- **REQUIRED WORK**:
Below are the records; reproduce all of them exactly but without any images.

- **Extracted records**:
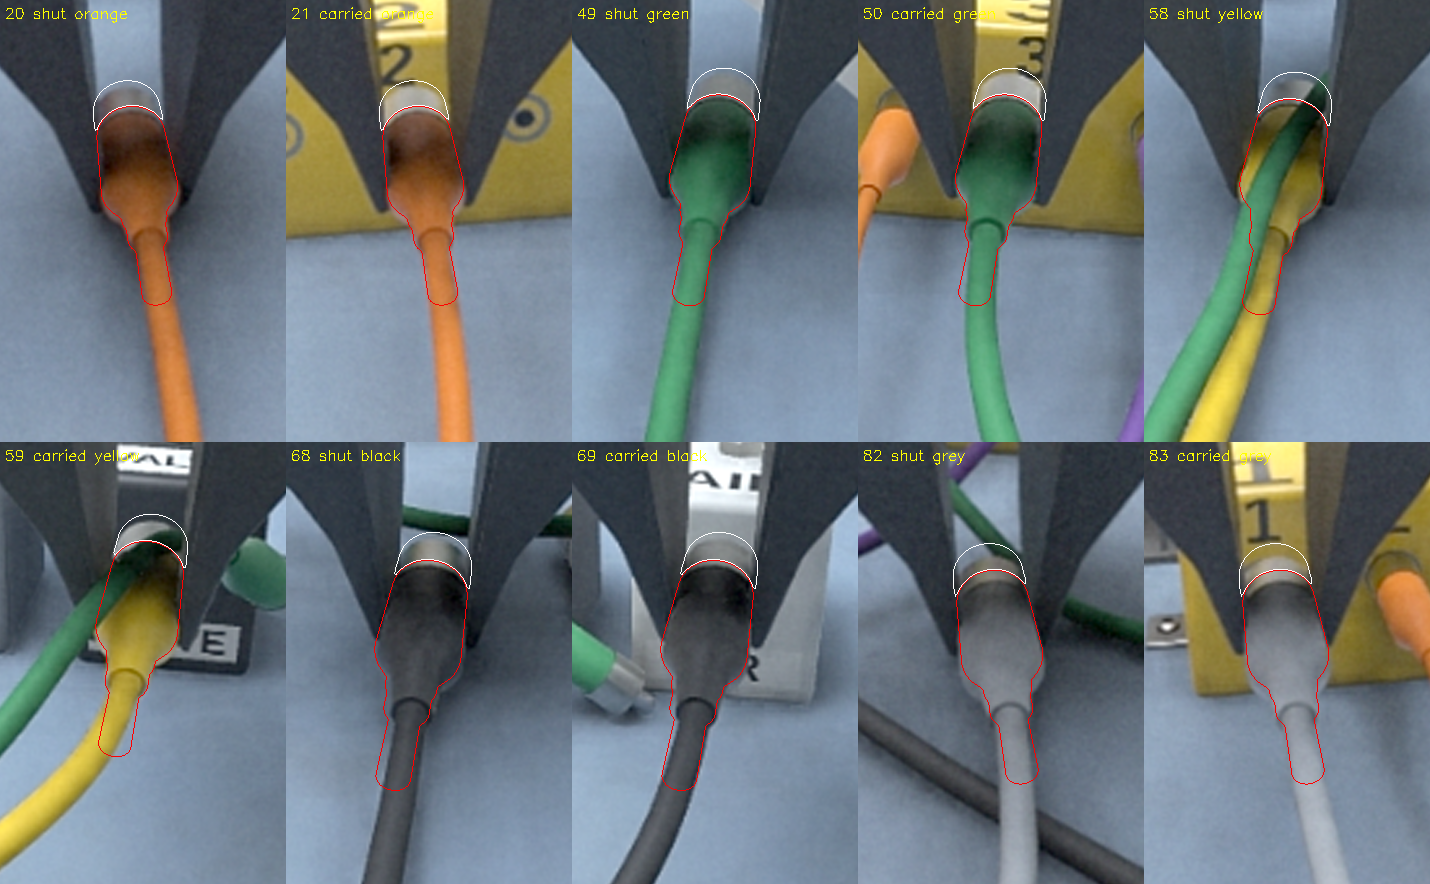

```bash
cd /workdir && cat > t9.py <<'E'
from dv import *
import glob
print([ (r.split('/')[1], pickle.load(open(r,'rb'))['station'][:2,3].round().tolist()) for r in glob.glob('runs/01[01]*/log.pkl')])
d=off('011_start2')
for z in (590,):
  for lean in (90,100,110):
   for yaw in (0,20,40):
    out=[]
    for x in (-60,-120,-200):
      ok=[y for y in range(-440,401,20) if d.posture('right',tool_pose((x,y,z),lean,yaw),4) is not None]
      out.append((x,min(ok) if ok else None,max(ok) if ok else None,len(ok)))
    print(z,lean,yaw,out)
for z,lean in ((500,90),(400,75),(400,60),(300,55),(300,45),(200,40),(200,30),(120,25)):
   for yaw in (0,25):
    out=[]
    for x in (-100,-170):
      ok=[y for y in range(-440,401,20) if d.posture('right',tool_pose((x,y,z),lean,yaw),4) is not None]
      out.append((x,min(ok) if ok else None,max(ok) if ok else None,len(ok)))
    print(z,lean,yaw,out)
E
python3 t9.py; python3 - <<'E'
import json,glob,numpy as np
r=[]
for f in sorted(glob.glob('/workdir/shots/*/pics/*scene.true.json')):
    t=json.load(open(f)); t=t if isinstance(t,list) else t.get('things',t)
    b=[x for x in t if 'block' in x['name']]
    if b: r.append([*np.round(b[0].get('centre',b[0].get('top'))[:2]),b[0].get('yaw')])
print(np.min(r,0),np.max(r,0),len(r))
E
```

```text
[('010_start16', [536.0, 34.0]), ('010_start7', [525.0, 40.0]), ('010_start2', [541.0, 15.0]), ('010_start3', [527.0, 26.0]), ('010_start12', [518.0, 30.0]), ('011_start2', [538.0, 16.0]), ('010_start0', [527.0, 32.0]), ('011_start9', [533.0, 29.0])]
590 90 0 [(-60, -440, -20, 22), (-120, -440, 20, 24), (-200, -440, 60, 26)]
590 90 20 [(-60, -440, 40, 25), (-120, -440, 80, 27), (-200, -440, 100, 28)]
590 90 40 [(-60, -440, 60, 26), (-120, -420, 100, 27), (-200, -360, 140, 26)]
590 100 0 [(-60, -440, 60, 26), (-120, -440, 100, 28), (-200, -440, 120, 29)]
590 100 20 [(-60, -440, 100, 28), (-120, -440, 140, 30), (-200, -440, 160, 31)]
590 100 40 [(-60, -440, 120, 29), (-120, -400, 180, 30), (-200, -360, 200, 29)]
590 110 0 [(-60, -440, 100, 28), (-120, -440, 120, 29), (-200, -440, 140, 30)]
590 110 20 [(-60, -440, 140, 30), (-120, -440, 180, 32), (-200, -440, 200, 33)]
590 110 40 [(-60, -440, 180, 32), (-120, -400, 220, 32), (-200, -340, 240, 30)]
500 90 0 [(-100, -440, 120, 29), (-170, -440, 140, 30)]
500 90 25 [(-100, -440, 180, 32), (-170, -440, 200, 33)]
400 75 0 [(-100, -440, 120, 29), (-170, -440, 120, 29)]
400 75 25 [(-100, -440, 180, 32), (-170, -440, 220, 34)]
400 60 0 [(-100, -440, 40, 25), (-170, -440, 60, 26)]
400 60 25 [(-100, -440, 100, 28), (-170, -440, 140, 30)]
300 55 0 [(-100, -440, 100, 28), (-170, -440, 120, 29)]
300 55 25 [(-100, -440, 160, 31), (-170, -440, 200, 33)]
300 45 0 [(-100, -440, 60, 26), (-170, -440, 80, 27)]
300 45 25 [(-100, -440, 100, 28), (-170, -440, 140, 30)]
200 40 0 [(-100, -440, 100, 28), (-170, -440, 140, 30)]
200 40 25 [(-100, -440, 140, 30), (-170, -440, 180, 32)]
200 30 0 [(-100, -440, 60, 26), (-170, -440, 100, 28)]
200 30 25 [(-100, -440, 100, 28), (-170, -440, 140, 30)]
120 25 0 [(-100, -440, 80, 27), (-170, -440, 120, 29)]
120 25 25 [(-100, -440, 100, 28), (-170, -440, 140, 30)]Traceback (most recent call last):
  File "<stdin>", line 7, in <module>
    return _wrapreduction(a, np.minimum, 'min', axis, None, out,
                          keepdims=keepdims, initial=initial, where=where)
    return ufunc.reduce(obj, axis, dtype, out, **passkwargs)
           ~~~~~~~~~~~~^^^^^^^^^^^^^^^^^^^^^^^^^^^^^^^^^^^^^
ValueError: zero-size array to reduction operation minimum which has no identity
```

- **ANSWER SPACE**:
```bash
cd /workdir && cat > t9.py <<'E'
from dv import *
import glob
print([ (r.split('/')[1], pickle.load(open(r,'rb'))['station'][:2,3].round().tolist()) for r in glob.glob('runs/01[01]*/log.pkl')])
d=off('011_start2')
for z in (590,):
  for lean in (90,100,110):
   for yaw in (0,20,40):
    out=[]
    for x in (-60,-120,-200):
      ok=[y for y in range(-440,401,20) if d.posture('right',tool_pose((x,y,z),lean,yaw),4) is not None]
      out.append((x,min(ok) if ok else None,max(ok) if ok else None,len(ok)))
    print(z,lean,yaw,out)
for z,lean in ((500,90),(400,75),(400,60),(300,55),(300,45),(200,40),(200,30),(120,25)):
   for yaw in (0,25):
    out=[]
    for x in (-100,-170):
      ok=[y for y in range(-440,401,20) if d.posture('right',tool_pose((x,y,z),lean,yaw),4) is not None]
      out.append((x,min(ok) if ok else None,max(ok) if ok else None,len(ok)))
    print(z,lean,yaw,out)
E
python3 t9.py; python3 - <<'E'
import json,glob,numpy as np
r=[]
for f in sorted(glob.glob('/workdir/shots/*/pics/*scene.true.json')):
    t=json.load(open(f)); t=t if isinstance(t,list) else t.get('things',t)
    b=[x for x in t if 'block' in x['name']]
    if b: r.append([*np.round(b[0].get('centre',b[0].get('top'))[:2]),b[0].get('yaw')])
print(np.min(r,0),np.max(r,0),len(r))
E
```

```text
[('010_start16', [536.0, 34.0]), ('010_start7', [525.0, 40.0]), ('010_start2', [541.0, 15.0]), ('010_start3', [527.0, 26.0]), ('010_start12', [518.0, 30.0]), ('011_start2', [538.0, 16.0]), ('010_start0', [527.0, 32.0]), ('011_start9', [533.0, 29.0])]
590 90 0 [(-60, -440, -20, 22), (-120, -440, 20, 24), (-200, -440, 60, 26)]
590 90 20 [(-60, -440, 40, 25), (-120, -440, 80, 27), (-200, -440, 100, 28)]
590 90 40 [(-60, -440, 60, 26), (-120, -420, 100, 27), (-200, -360, 140, 26)]
590 100 0 [(-60, -440, 60, 26), (-120, -440, 100, 28), (-200, -440, 120, 29)]
590 100 20 [(-60, -440, 100, 28), (-120, -440, 140, 30), (-200, -440, 160, 31)]
590 100 40 [(-60, -440, 120, 29), (-120, -400, 180, 30), (-200, -360, 200, 29)]
590 110 0 [(-60, -440, 100, 28), (-120, -440, 120, 29), (-200, -440, 140, 30)]
590 110 20 [(-60, -440, 140, 30), (-120, -440, 180, 32), (-200, -440, 200, 33)]
590 110 40 [(-60, -440, 180, 32), (-120, -400, 220, 32), (-200, -340, 240, 30)]
500 90 0 [(-100, -440, 120, 29), (-170, -440, 140, 30)]
500 90 25 [(-100, -440, 180, 32), (-170, -440, 200, 33)]
400 75 0 [(-100, -440, 120, 29), (-170, -440, 120, 29)]
400 75 25 [(-100, -440, 180, 32), (-170, -440, 220, 34)]
400 60 0 [(-100, -440, 40, 25), (-170, -440, 60, 26)]
400 60 25 [(-100, -440, 100, 28), (-170, -440, 140, 30)]
300 55 0 [(-100, -440, 100, 28), (-170, -440, 120, 29)]
300 55 25 [(-100, -440, 160, 31), (-170, -440, 200, 33)]
300 45 0 [(-100, -440, 60, 26), (-170, -440, 80, 27)]
300 45 25 [(-100, -440, 100, 28), (-170, -440, 140, 30)]
200 40 0 [(-100, -440, 100, 28), (-170, -440, 140, 30)]
200 40 25 [(-100, -440, 140, 30), (-170, -440, 180, 32)]
200 30 0 [(-100, -440, 60, 26), (-170, -440, 100, 28)]
200 30 25 [(-100, -440, 100, 28), (-170, -440, 140, 30)]
120 25 0 [(-100, -440, 80, 27), (-170, -440, 120, 29)]
120 25 25 [(-100, -440, 100, 28), (-170, -440, 140, 30)]Traceback (most recent call last):
  File "<stdin>", line 7, in <module>
    return _wrapreduction(a, np.minimum, 'min', axis, None, out,
                          keepdims=keepdims, initial=initial, where=where)
    return ufunc.reduce(obj, axis, dtype, out, **passkwargs)
           ~~~~~~~~~~~~^^^^^^^^^^^^^^^^^^^^^^^^^^^^^^^^^^^^^
ValueError: zero-size array to reduction operation minimum which has no identity
```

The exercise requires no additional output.